Set in the months just before the earthquake hit in April 1906, San Francisco stars Clark Gable as Blackie Norton, a lovable scoundrel who runs a Barbary Coast nightclub. His best friend is Tim Mullen (Spencer Tracy), a priest who loves his pal but hates his sinful behavior. Stepping into Blackie’s life is Mary Blake (Jeanette MacDonald), a singer who’s hired to perform at his club even though her talents are more suited for the local opera house. MacDonald is the weak link in this otherwise bustling film — although incredibly popular at the time, she lacks the genuine star power of her peers, and Gable has more chemistry with Tracy than he does with his leading lady. The final portion of the film, when the earthquake comes a-callin’, is truly astonishing, boasting excellent visual effects and expert rat-a-tat editing. Nominated for six Oscars, including Best Actor (Tracy, in what’s blatantly a supporting role) and the aforementioned Best Picture, it won for Best Sound.
A Tale of Two Cities is probably the best of the many screen adaptations of the Charles Dickens perennial, largely remaining faithful to the story that whiplashes between Paris and London during the time of the French Revolution. Ronald Colman plays Sydney Carton, the drunken and disillusioned lawyer who finds inspiration and possibly salvation in the kind-hearted Lucie Manette (Elizabeth Allan) … only to watch miserably as she marries the noble French aristocrat Charles Darnay (Donald Woods). The sequence depicting the storming of the Bastille matches San Francisco’s earthquake for sheer screen spectacle, although it’s the richly textured screenplay and the slate of stellar performances that drive this film (particularly noteworthy are Blanche Yurka as the snarling Madame Defarge, Edna May Oliver as the protective Miss Pross, and Claude Gillingwater as the trusty banker Jarvis Lorry). In addition to its Best Picture citation, A Tale of Two Cities nabbed an Oscar nomination for Best Film Editing. (Incidentally, both San Francisco and A Tale of Two Cities lost the Best Picture statue to The Great Ziegfeld, which remains one of the weakest films to ever take the top prize.)
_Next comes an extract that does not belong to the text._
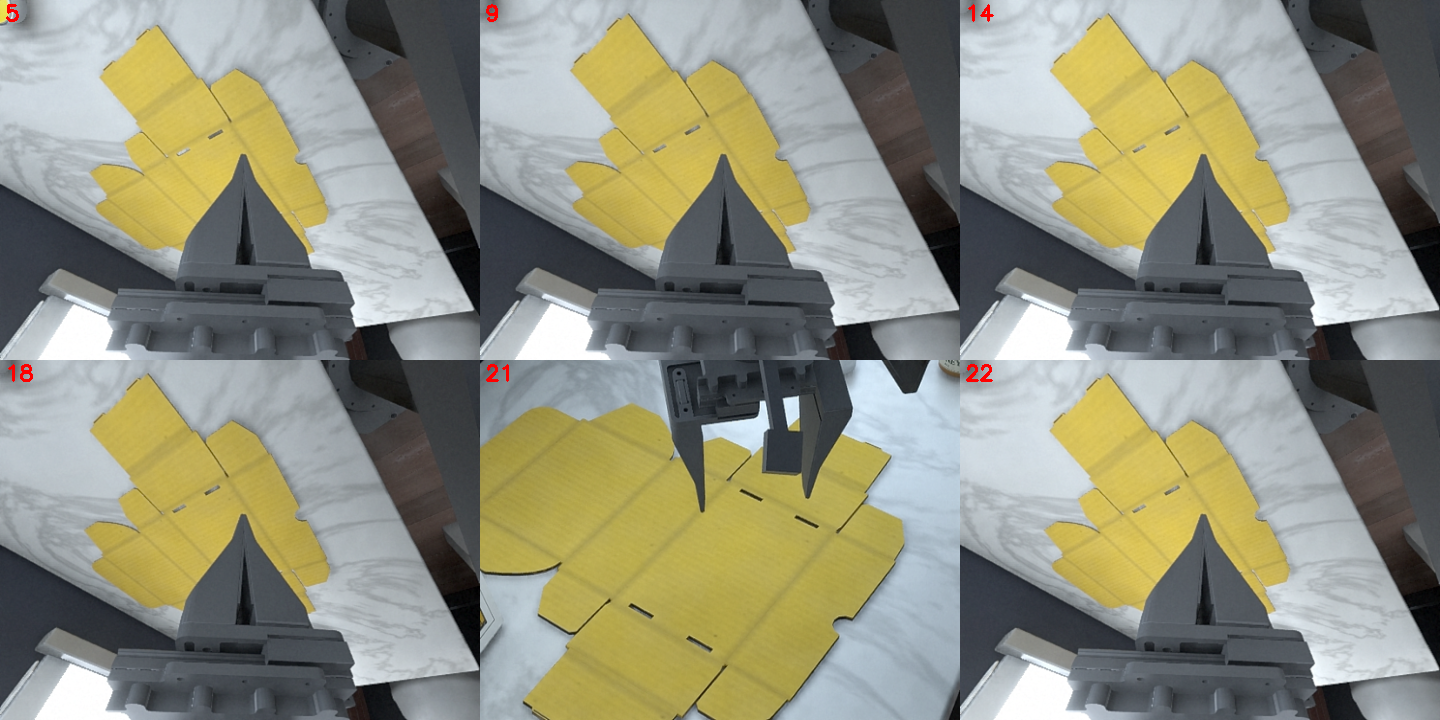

Blu-ray extras on San Francisco include an alternate ending sequence and the 1996 TNT production Clark Gable: Tall, Dark & Handsome. Blu-ray extras on A Tale of Two Cities include the 1942 radio adaptation with Colman and the 1935 Oscar-nominated live-action short Audioscopiks, a lively look at 3-D.
San Francisco: ★★★
A Tale of Two Cities: ★★★½
THE SUSPECT (1945). This unsung treat is one of those films where — Heaven help us — our sympathies rest entirely with a murderer. Although prone to occasionally hamming it up, Charles Laughton nicely underplays in this picture, cast as a kindly Londoner who’s saddled with a loathsome wife. Cora Marshall (Rosalind Ivan) not only constantly berates her husband Philip but also causes their grown son John (Dean Harens) to vacate the house in disgust. The lonely Philip finds solace in his new friendship with the young Mary Gray (Ella Raines), but they remain platonic since Philip wants to do right by both women. But once Cora threatens to expose and humiliate both Philip and the innocent Mary, the henpecked hubby resorts to murder. Everyone believes it was an accident except for a dogged Scotland Yard inspector (Stanley Ridges) and an odious neighbor (Henry Daniell) who, when he’s not busy beating his gentle wife (Molly Lamont), hatches a scheme to blackmail Philip. The Production Code of the period dictated that no killer should go unpunished at picture’s end, meaning that the sympathetic Philip surely won’t get away with it — the suspense is in seeing how this fundamentally decent man will end up getting caught (in terms of audience empathy, it’s to Philip’s further advantage that the Scotland Yard detective chasing him is an officious tool). Apropos of nothing, I suppose, but it’s odd that the largely unknown actor Keith Hitchcock (cast in a tiny part) is uncredited in the actual movie but receives generous billing on the poster alongside the six main players! (Surely this must be a first, and last, in film history?)
Blu-ray extras consist of film historian audio commentary and trailers for other thrillers on the Kino Lorber label.